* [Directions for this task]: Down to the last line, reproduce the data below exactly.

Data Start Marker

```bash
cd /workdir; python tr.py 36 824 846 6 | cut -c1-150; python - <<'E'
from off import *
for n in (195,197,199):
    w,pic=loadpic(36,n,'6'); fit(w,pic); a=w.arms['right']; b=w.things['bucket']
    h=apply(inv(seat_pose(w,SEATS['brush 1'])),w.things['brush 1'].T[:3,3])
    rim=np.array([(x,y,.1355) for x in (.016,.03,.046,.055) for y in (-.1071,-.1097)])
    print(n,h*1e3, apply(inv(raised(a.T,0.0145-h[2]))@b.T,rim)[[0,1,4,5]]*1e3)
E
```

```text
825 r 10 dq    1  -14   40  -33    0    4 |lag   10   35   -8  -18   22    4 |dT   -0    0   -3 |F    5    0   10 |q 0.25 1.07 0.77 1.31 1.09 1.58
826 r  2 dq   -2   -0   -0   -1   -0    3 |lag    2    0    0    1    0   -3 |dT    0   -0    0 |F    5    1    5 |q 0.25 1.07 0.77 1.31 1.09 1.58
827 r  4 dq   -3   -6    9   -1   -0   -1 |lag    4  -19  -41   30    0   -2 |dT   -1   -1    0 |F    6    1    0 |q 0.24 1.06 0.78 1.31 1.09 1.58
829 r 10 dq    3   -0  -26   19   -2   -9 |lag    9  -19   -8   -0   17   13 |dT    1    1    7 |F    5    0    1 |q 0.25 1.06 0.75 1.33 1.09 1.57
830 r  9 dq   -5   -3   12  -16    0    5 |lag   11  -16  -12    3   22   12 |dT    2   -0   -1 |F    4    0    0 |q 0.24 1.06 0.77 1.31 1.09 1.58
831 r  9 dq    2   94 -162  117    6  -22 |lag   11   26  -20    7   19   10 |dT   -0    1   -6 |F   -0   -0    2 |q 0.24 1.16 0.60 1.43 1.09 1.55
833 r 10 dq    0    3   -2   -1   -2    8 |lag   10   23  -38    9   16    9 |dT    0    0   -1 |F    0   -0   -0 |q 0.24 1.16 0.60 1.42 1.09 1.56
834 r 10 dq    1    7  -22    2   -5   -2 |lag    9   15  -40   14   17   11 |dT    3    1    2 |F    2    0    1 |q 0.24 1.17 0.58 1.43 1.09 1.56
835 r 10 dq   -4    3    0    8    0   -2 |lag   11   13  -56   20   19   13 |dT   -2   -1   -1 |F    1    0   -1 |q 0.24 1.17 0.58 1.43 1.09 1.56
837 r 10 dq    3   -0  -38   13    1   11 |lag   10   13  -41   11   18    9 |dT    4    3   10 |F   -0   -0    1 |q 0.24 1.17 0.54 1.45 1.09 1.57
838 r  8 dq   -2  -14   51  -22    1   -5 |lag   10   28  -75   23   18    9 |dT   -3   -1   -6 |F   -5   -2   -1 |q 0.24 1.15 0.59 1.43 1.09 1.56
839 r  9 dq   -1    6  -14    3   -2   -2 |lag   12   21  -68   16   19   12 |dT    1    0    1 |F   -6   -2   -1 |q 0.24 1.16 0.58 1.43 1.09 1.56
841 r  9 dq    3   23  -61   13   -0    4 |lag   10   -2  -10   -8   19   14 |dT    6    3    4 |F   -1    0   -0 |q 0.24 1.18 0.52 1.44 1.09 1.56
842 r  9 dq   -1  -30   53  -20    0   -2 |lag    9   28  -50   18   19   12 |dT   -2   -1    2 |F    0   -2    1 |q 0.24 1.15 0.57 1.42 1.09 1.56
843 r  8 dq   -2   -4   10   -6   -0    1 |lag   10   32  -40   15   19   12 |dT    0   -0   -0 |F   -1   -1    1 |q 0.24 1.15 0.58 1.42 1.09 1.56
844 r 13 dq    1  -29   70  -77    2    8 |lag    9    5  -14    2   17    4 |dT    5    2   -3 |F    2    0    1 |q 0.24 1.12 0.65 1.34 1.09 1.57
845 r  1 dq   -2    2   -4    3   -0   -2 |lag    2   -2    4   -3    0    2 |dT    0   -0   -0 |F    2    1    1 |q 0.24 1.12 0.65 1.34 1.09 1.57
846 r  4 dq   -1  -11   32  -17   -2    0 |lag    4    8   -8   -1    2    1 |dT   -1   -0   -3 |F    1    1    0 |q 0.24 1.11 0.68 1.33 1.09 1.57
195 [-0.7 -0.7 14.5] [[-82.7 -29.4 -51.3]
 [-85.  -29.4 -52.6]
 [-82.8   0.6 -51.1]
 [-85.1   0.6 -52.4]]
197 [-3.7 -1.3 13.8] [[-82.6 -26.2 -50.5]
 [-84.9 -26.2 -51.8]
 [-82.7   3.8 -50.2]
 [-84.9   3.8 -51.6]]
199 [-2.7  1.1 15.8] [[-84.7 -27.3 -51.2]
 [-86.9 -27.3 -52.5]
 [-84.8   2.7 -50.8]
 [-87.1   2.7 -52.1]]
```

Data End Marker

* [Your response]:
```bash
cd /workdir; python tr.py 36 824 846 6 | cut -c1-150; python - <<'E'
from off import *
for n in (195,197,199):
    w,pic=loadpic(36,n,'6'); fit(w,pic); a=w.arms['right']; b=w.things['bucket']
    h=apply(inv(seat_pose(w,SEATS['brush 1'])),w.things['brush 1'].T[:3,3])
    rim=np.array([(x,y,.1355) for x in (.016,.03,.046,.055) for y in (-.1071,-.1097)])
    print(n,h*1e3, apply(inv(raised(a.T,0.0145-h[2]))@b.T,rim)[[0,1,4,5]]*1e3)
E
```

```text
825 r 10 dq    1  -14   40  -33    0    4 |lag   10   35   -8  -18   22    4 |dT   -0    0   -3 |F    5    0   10 |q 0.25 1.07 0.77 1.31 1.09 1.58
826 r  2 dq   -2   -0   -0   -1   -0    3 |lag    2    0    0    1    0   -3 |dT    0   -0    0 |F    5    1    5 |q 0.25 1.07 0.77 1.31 1.09 1.58
827 r  4 dq   -3   -6    9   -1   -0   -1 |lag    4  -19  -41   30    0   -2 |dT   -1   -1    0 |F    6    1    0 |q 0.24 1.06 0.78 1.31 1.09 1.58
829 r 10 dq    3   -0  -26   19   -2   -9 |lag    9  -19   -8   -0   17   13 |dT    1    1    7 |F    5    0    1 |q 0.25 1.06 0.75 1.33 1.09 1.57
830 r  9 dq   -5   -3   12  -16    0    5 |lag   11  -16  -12    3   22   12 |dT    2   -0   -1 |F    4    0    0 |q 0.24 1.06 0.77 1.31 1.09 1.58
831 r  9 dq    2   94 -162  117    6  -22 |lag   11   26  -20    7   19   10 |dT   -0    1   -6 |F   -0   -0    2 |q 0.24 1.16 0.60 1.43 1.09 1.55
833 r 10 dq    0    3   -2   -1   -2    8 |lag   10   23  -38    9   16    9 |dT    0    0   -1 |F    0   -0   -0 |q 0.24 1.16 0.60 1.42 1.09 1.56
834 r 10 dq    1    7  -22    2   -5   -2 |lag    9   15  -40   14   17   11 |dT    3    1    2 |F    2    0    1 |q 0.24 1.17 0.58 1.43 1.09 1.56
835 r 10 dq   -4    3    0    8    0   -2 |lag   11   13  -56   20   19   13 |dT   -2   -1   -1 |F    1    0   -1 |q 0.24 1.17 0.58 1.43 1.09 1.56
837 r 10 dq    3   -0  -38   13    1   11 |lag   10   13  -41   11   18    9 |dT    4    3   10 |F   -0   -0    1 |q 0.24 1.17 0.54 1.45 1.09 1.57
838 r  8 dq   -2  -14   51  -22    1   -5 |lag   10   28  -75   23   18    9 |dT   -3   -1   -6 |F   -5   -2   -1 |q 0.24 1.15 0.59 1.43 1.09 1.56
839 r  9 dq   -1    6  -14    3   -2   -2 |lag   12   21  -68   16   19   12 |dT    1    0    1 |F   -6   -2   -1 |q 0.24 1.16 0.58 1.43 1.09 1.56
841 r  9 dq    3   23  -61   13   -0    4 |lag   10   -2  -10   -8   19   14 |dT    6    3    4 |F   -1    0   -0 |q 0.24 1.18 0.52 1.44 1.09 1.56
842 r  9 dq   -1  -30   53  -20    0   -2 |lag    9   28  -50   18   19   12 |dT   -2   -1    2 |F    0   -2    1 |q 0.24 1.15 0.57 1.42 1.09 1.56
843 r  8 dq   -2   -4   10   -6   -0    1 |lag   10   32  -40   15   19   12 |dT    0   -0   -0 |F   -1   -1    1 |q 0.24 1.15 0.58 1.42 1.09 1.56
844 r 13 dq    1  -29   70  -77    2    8 |lag    9    5  -14    2   17    4 |dT    5    2   -3 |F    2    0    1 |q 0.24 1.12 0.65 1.34 1.09 1.57
845 r  1 dq   -2    2   -4    3   -0   -2 |lag    2   -2    4   -3    0    2 |dT    0   -0   -0 |F    2    1    1 |q 0.24 1.12 0.65 1.34 1.09 1.57
846 r  4 dq   -1  -11   32  -17   -2    0 |lag    4    8   -8   -1    2    1 |dT   -1   -0   -3 |F    1    1    0 |q 0.24 1.11 0.68 1.33 1.09 1.57
195 [-0.7 -0.7 14.5] [[-82.7 -29.4 -51.3]
 [-85.  -29.4 -52.6]
 [-82.8   0.6 -51.1]
 [-85.1   0.6 -52.4]]
197 [-3.7 -1.3 13.8] [[-82.6 -26.2 -50.5]
 [-84.9 -26.2 -51.8]
 [-82.7   3.8 -50.2]
 [-84.9   3.8 -51.6]]
199 [-2.7  1.1 15.8] [[-84.7 -27.3 -51.2]
 [-86.9 -27.3 -52.5]
 [-84.8   2.7 -50.8]
 [-87.1   2.7 -52.1]]
```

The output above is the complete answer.